OPEN SOURCE AND COPYRIGHT Open source is a development method for software that harnesses the power of distributed peer review and transparency of process. All the open source models depend, in a large proportion, on the validity of open source licenses, in case they are at some point challenged in courts.
Software is considered “open source” if its distribution terms are open and free. Free software is a matter of the users' freedom to run, copy, distribute, study, change and improve the software.
Program's users should have the four essential freedoms: 1. The freedom to run the program, for any purpose 2. The freedom to study how the program works, and change it to make it do what you wish. Access to the source code is a precondition for this. 3. The freedom to redistribute copies so you can help your neighbor. 4. The freedom to improve the program, and release your improvements (and modified versions in general) to the public, so that the whole community benefits.
Copyright law, by default, do not allow for redistribution (nor even use) of software. MOVIE
PUBLIC DOMAIN The simplest way to make a program free software is to put it in the public domain, un copyrighted. This allows people to share the program and their improvements, if they are so minded. But it also allows uncooperative people to convert the program into proprietary software. They can make changes, many or few, and distribute the result as a proprietary product. People who receive the program in that modified form do not have the freedom that the original author gave them.

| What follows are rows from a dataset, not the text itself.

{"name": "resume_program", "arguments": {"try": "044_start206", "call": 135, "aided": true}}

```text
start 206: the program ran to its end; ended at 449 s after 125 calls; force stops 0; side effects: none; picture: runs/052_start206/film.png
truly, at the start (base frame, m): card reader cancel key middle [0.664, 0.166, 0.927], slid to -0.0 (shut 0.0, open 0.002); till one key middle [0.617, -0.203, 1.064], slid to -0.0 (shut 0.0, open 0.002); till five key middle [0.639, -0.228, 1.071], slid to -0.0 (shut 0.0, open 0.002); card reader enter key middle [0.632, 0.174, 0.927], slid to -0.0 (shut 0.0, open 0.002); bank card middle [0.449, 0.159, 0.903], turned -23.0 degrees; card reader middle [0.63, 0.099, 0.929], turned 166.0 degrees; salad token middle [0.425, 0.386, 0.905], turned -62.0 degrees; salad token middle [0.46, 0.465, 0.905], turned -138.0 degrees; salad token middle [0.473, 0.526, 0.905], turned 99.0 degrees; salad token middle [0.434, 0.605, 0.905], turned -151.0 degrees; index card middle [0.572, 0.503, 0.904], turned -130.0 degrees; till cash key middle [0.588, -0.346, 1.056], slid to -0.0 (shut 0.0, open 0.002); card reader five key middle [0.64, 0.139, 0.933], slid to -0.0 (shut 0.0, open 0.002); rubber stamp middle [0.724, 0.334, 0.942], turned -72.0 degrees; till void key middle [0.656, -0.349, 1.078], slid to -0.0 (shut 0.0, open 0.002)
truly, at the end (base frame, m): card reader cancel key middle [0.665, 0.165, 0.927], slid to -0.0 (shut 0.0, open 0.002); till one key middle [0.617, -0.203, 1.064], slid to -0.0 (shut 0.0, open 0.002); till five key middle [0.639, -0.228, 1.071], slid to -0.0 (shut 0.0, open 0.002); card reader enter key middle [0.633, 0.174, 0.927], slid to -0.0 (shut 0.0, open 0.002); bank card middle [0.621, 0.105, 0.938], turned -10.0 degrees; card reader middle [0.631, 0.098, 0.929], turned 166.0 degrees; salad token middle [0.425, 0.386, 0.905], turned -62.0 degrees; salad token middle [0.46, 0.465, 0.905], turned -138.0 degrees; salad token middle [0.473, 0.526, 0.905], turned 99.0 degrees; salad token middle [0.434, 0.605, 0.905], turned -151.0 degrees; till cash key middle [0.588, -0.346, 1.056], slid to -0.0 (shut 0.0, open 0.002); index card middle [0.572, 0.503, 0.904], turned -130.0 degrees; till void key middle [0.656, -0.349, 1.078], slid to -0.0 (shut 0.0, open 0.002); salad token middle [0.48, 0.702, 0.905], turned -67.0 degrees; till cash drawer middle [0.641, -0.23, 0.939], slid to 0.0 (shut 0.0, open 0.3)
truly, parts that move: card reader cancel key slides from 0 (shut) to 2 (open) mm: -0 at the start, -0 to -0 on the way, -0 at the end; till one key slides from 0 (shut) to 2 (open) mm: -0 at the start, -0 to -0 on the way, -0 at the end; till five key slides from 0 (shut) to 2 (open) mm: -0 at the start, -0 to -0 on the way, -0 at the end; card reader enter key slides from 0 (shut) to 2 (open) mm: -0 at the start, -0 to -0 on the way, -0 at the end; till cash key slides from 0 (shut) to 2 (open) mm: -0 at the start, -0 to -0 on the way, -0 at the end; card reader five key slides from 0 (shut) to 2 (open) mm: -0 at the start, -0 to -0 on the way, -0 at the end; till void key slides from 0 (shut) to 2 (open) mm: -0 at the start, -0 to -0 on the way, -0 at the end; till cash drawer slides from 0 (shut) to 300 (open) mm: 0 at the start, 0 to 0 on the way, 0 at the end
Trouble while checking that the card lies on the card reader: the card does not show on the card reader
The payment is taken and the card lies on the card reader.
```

OPEN SOURCE / FREE SOFTWARE LICENSES
GNU / COPYLEFT Copyleft = license requiring all modified and extended versions of the program to be free as well. When redistributing the program, you cannot add restrictions to deny other people the central freedoms. To copyleft a program, you first state that it is copyrighted; then add distribution terms, which are a legal instrument that gives everyone the rights to use, modify, and redistribute the program's code, or any program derived from it, but only if the distribution terms are unchanged. The code and the freedoms become legally inseparable.
FREE SOFTWARE FOUNDATION The Free Software Foundation (FSF) is a nonprofit with a worldwide mission to promote computer user freedom and to defend the rights of all free software users. Promoting the development and use of free software and documentation and by campaigning against threats to computer user freedom like Digital Restrictions Management (DRM). (you can find list of all licenses on their web site)
CREATIVE COMMONS LICENSES Creative Commons defines the spectrum of possibilities between full copyright and the public domain. ALL RIGHTS RESERVED / SOME RIGHTS RESERVED / NONE RIGHTS RESERVED This licenses are not an alternative to copyright. They work alongside copyright, so you can modify your copyright terms to best suit your needs. THE COMMONS They created online database — the body of work that is available to the public for free and legal sharing, use, repurposing, and remixing.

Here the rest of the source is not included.